I've been thinking a lot about class issues and the movie Rent.

I got into this whole discussion on the Antioch92 Discussion Board a number of years back about class and about the shame that (in this case) students at Antioch College who did not receive financial aid felt. I could not think of a single student who, while we were enrolled, revealed themselves to be a "full tuition student." Now, more than a decade later, some alums revealed that they were full tuition, but they seemed to all have disclaimers ("we came into an insurance settlement"; "my parents saved for years and had nothing left afterward"; "They could only afford the four years -- if I'd had to stay five, I would have been screwed"; etc.).

I bet you're wondering what this has to do with Rent, huh?

There's been a lot of discussion about the things that were changed from the stage version of Rent to the movie. Of course some things were shortened for time ... songs were cut, or edited, and some plot points got combined with others. Two actresses from the original cast were not cast in the movie (while the six other lead actors were), and the debate over the reasons why still rages on (was Fredi Walker replaced with Tracie Thoms because Fredi is fat and Tracie isn't?). But here's one debate that I haven't seen written about anywhere:

What the fuck happened to Benny?

For those not familiar with the show, a little background [MAJOR SPOILERS AHEAD]: Benny is the ex-roommate of main characters Mark and Roger (and Maureen and Collins).
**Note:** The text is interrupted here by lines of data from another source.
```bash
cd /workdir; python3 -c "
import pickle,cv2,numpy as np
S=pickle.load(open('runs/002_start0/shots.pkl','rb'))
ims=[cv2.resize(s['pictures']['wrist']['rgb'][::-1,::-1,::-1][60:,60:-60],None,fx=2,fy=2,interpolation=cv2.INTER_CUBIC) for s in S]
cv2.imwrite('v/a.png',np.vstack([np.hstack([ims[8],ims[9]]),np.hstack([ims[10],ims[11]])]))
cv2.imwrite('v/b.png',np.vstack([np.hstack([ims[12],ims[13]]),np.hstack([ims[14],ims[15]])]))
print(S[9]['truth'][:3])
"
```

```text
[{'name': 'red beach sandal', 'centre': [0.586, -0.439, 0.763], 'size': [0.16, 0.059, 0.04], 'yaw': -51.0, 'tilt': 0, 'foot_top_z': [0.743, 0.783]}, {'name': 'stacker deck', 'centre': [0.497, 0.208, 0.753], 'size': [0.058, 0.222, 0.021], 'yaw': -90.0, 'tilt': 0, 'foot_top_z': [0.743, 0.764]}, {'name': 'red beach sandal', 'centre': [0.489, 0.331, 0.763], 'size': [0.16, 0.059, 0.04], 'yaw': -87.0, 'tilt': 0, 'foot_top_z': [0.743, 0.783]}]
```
Since their days as roommates, Benny has married a rich chick named Allison (who we never see) and bought the building that they all once lived in (and that Mark and Roger still live in). Now he wants to throw out all the homeless people who live in the vacant lot next door and build an electronic artists' studio there. Your basic evil robber baron type stuff.

Now, in the stage version of the show, Benny goes through a kind of redemption. Yes, in the beginning, he's portrayed as a guy who's forgotten what he believed in once he moved into a new tax bracket, but by the end, he's putting that money to good use -- paying for Angel's funeral (even though he knows Angel killed his dog), and offering to pay for Mimi to go to rehab. But in the movie, all of that is gone. Actually, Benny is gone. In the movie, Benny's not even around when they find Mimi (though I believe he's a part of the "Mimi's Missing" montage for about six seconds).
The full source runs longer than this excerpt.